Со своего четвертого этажа я услышал бешеный лай овчарки, зверский окрик Штайнмана, пытавшегося по-видимому оттащить злобного зверя от маленьких негодяев, попавших в ловушку. Входная дверь в подъезд была еще заперта. Чуть позже я услышал громкую ругань и стоны покусанных воров.
Я удовлетворенно закрыл входную дверь, вымыл руки, поднял и положил назад в секретер шкатулку и камеру, хлебнул два раза из горлышка холодного Мартини из холодильника и пошел в спальню. Рассказал все Владе. Посмеялся вместе с ней над собой. И свободный, и счастливый, как горный орел, парящий над Чегетом, с удовольствием растянулся на своем матрасе. Заснул. Мне приснился забавный сон.
Сон о том, как накладно быть владельцем троллейбуса.
Вот, сижу я в подозрительном бюро с круглым окошком, из которого открывается вид на Золотой мост в Сан-Франциско, составляю какие-то сметы, считаю что-то на арифмометре и смакую почему-то апельсиновый сок, который в не сонном, бодрствующем состоянии терпеть не могу, потому что кишки разъедает…
Сижу, смакую, считаю, а думаю — только о моем троллейбусе. Переживаю за него. Потому что он — на линии. На дворе дождь, туман, фиолетовая мгла, по причалам бродят невообразимые чудовища, похожие на гигантских морских львов. Ветер воет. Буря! Но троллейбус должен строго по расписанию следовать по маршруту. Задыхающийся, больной астмой водитель должен вежливо объявлять остановки, открывать и закрывать двери, трогаться, тормозить, следить за дорогой.

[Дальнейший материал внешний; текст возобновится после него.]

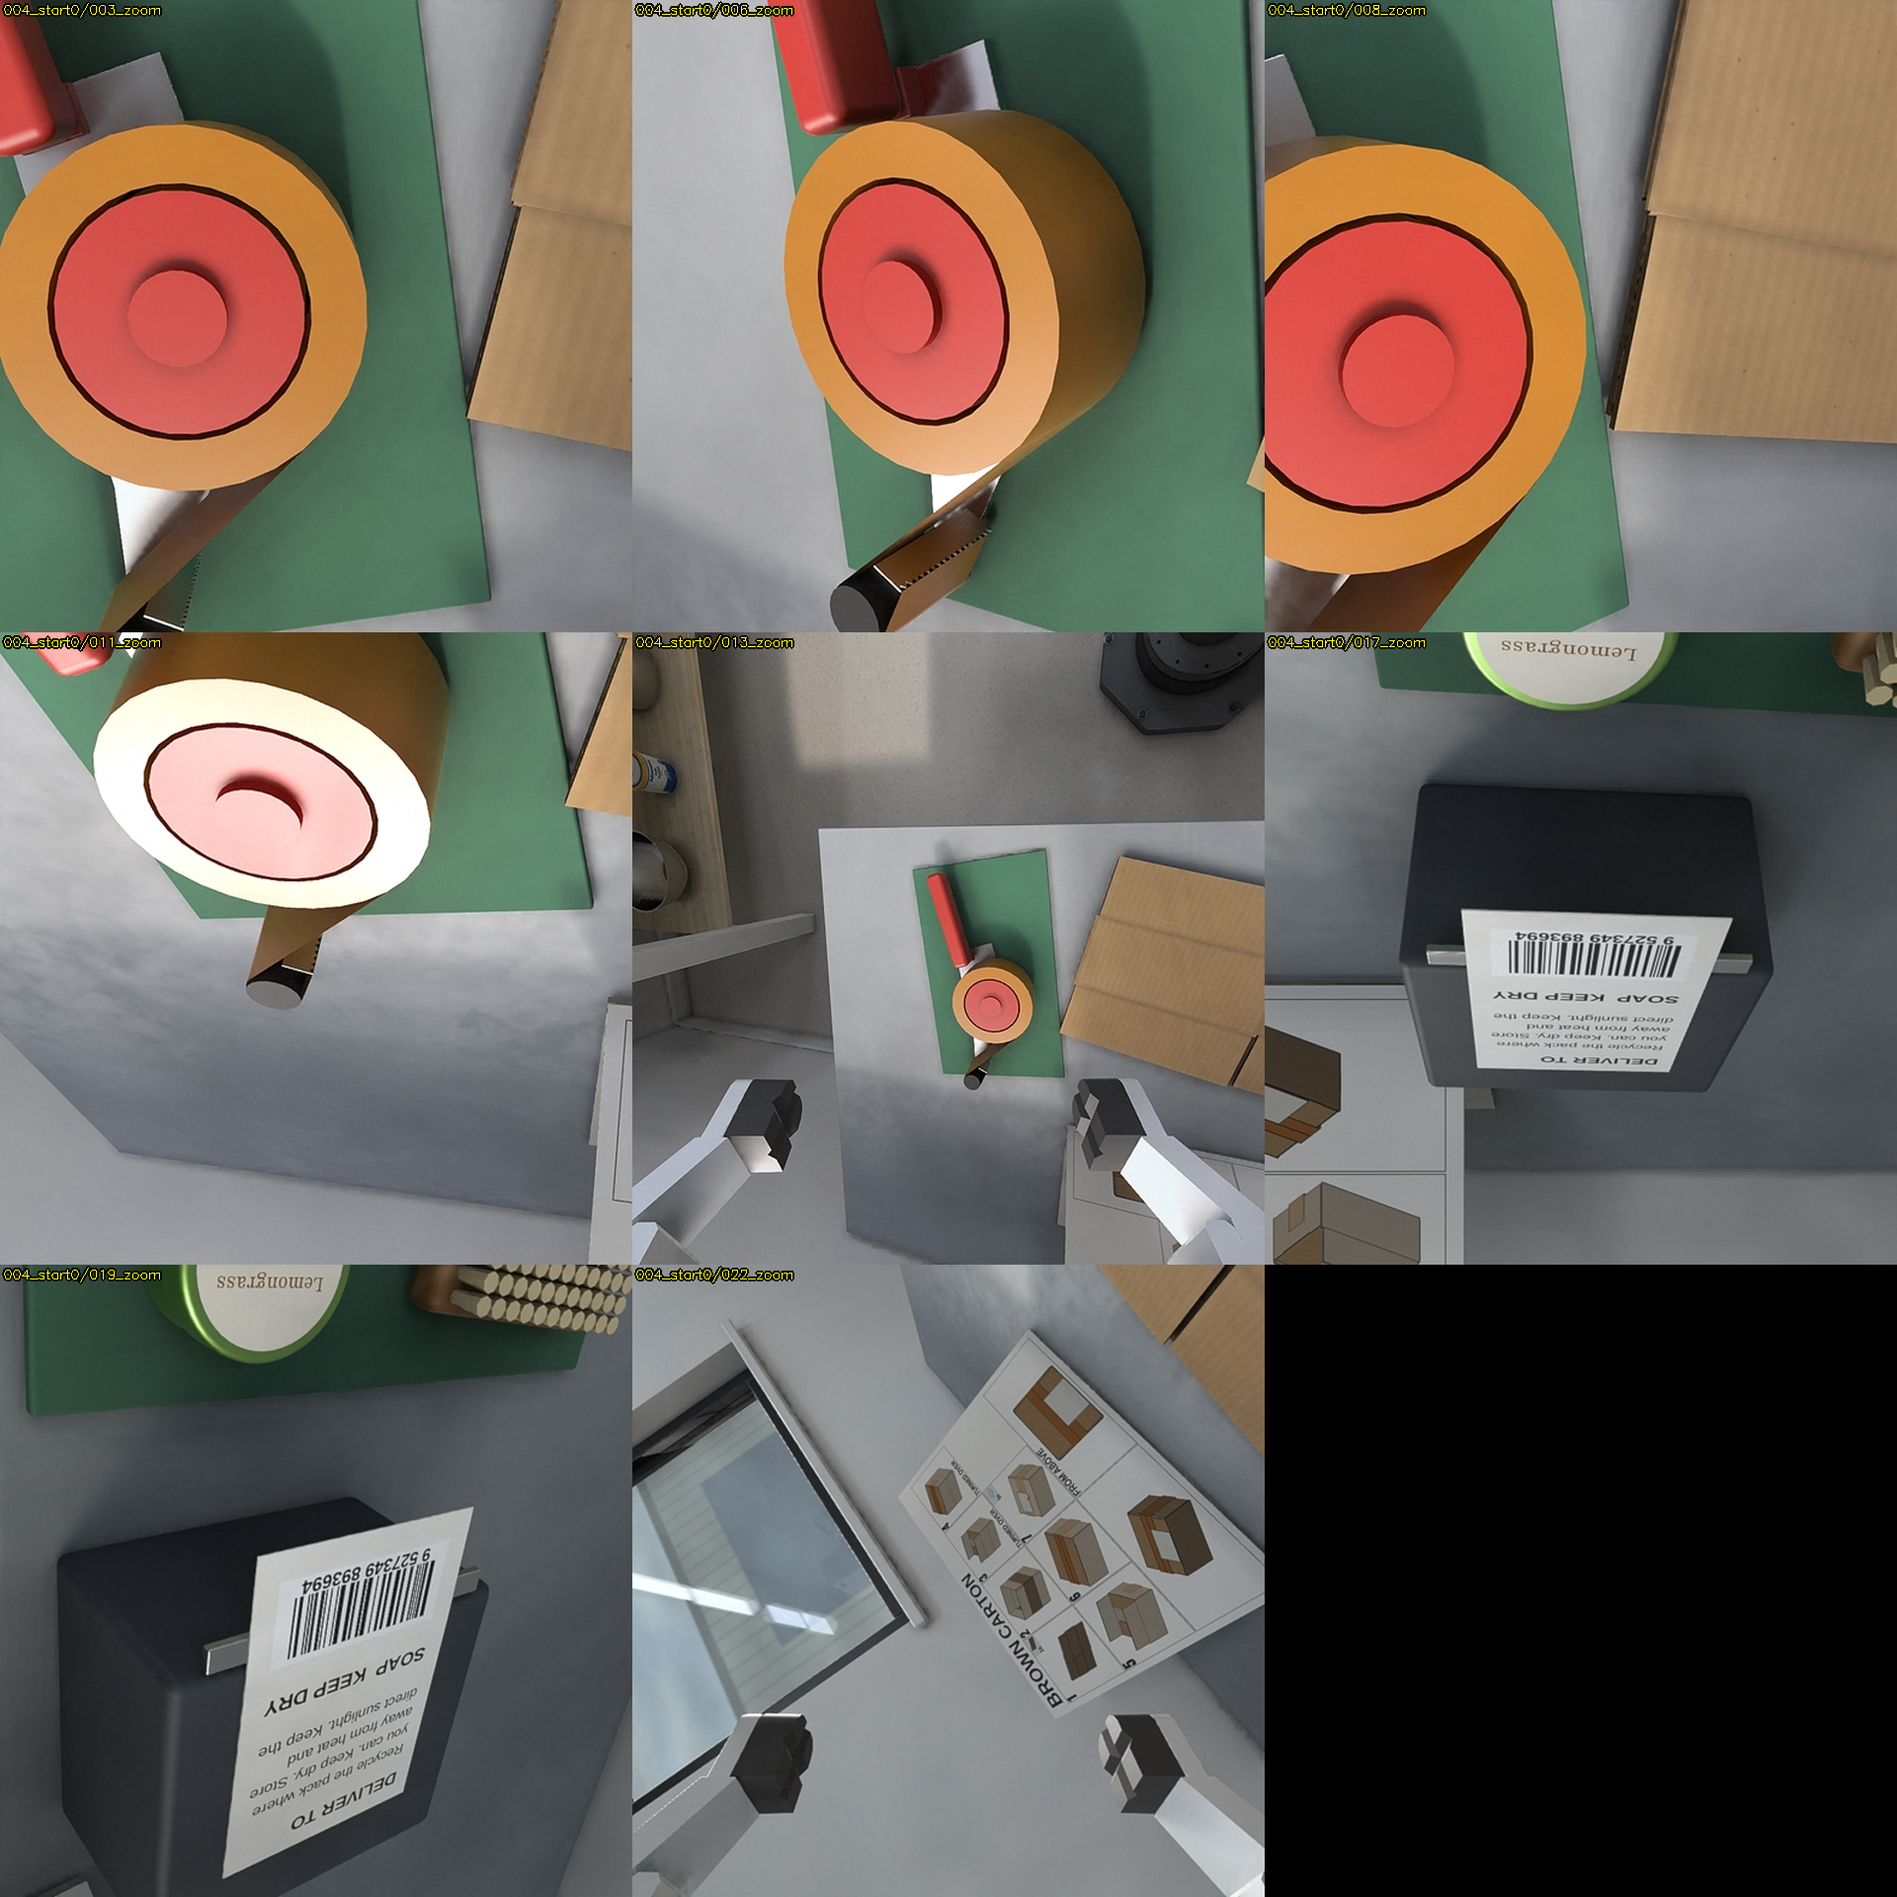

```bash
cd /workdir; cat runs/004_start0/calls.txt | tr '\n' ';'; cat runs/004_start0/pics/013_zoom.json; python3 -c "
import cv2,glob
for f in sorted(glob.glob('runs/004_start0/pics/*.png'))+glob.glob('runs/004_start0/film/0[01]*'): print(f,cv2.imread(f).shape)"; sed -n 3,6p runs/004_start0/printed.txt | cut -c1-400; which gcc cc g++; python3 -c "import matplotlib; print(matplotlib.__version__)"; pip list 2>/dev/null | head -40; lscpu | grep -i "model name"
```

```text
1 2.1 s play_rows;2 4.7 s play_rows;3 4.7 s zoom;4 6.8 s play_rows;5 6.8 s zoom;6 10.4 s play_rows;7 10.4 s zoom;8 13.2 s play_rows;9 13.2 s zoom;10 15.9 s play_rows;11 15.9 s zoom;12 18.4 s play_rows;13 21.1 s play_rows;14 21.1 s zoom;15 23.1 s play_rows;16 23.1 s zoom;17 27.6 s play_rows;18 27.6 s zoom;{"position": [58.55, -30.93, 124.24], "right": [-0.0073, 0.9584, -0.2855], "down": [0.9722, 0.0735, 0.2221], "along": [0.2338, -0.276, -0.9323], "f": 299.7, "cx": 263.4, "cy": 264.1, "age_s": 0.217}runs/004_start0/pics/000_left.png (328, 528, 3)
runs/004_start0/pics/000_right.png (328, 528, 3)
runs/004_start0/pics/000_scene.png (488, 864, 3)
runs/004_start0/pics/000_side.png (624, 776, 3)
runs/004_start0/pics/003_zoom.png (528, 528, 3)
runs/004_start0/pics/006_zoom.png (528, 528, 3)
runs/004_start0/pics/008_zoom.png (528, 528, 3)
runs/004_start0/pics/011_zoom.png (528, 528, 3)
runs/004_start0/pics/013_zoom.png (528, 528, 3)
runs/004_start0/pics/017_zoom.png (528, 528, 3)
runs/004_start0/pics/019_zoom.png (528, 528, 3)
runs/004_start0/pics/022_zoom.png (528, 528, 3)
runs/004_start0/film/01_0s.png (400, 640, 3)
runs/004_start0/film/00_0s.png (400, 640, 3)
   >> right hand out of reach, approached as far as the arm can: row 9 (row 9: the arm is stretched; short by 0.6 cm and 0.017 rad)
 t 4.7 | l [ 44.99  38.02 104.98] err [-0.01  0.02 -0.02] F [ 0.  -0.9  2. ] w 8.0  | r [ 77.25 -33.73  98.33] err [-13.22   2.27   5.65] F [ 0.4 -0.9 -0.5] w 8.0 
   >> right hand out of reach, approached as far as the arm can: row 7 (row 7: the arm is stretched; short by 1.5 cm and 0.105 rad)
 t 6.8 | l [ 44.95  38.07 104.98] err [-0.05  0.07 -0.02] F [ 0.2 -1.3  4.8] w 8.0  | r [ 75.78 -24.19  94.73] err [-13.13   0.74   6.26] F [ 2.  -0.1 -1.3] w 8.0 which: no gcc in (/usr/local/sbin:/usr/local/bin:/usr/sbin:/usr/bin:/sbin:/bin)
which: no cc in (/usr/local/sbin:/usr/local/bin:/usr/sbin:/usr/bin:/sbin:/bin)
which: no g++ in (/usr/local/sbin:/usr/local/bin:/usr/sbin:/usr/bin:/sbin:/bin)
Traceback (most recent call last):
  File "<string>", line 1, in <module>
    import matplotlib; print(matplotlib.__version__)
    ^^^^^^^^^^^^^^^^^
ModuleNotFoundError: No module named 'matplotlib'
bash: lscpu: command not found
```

Пассажиры мой троллейбус не любят, они вытирают о чистый пол грязные ноги, режут мягкие сиденья ножами, царапают стекла алмазными стеклорезами, выворачивают с мясом поручни, разбивают лампы, ломают автоматические двери, плюют, курят, устраивают драки, лупят в исступлении по пластиковым стенам своими тяжелыми черными ботинками.
Ко мне в бюро вбегают кредиторы, похожие на куклу Петрушка. Носатые, в красных колпаках и полосатых брюках. Руки у них четырехпалые. Петрушки-кредиторы требуют немедленно выплатить им проценты по займам. Грозят своими гнусавыми голосами откусить мне нос. Пляшут передо мной какой-то невыносимый гопак. Сверху вниз, по полированным стальным стержням, как пожарные, беззвучно соскальзывают налоговики-контролеры и выстраиваются передо мной полукругом. Их лица похожи на дурацких идолов с острова Пасхи. В их каменных руках — бухгалтерские книги. И вот я уже в суде. Толстомордые судьи-бурундуки мрачно смотрят в пол, а мои ослы-адвокаты брезгливо от меня отворачиваются и глазеют на полные бедра свиньи-блондинки в третьем ряду.
Медленно и жутко поднявшийся из-под земли хор-профсоюз требует сейчас же повысить зарплату водителю.
В бюро вваливается граф Цеппелин с моделью дирижабля в руках. Не без скрытого торжества он рассказывает мне о том, что цены на запчасти для троллейбусов выросли, а китайский юань упал.
— Пересаживайтесь на дирижабли, — призывает меня граф, — переходите на юани…
И он показывает мне пачку затрепанных банкнот различных цветов с противной кукольной мордой Мао.
Прямо через круглое окно ко мне в бюро въезжает мой троллейбус и застывает у меня перед носом. Он пуст. Нет ни водителя, ни пассажиров.
Я беру троллейбус в руки, очищаю его от грязи и аккуратно запаковываю в подарочную коробку. Затем звоню в Гамбург моему богатому приятелю и предлагаю ему купить троллейбус.
— Почти как новый! Отдам задешево. Триста тысяч юаней.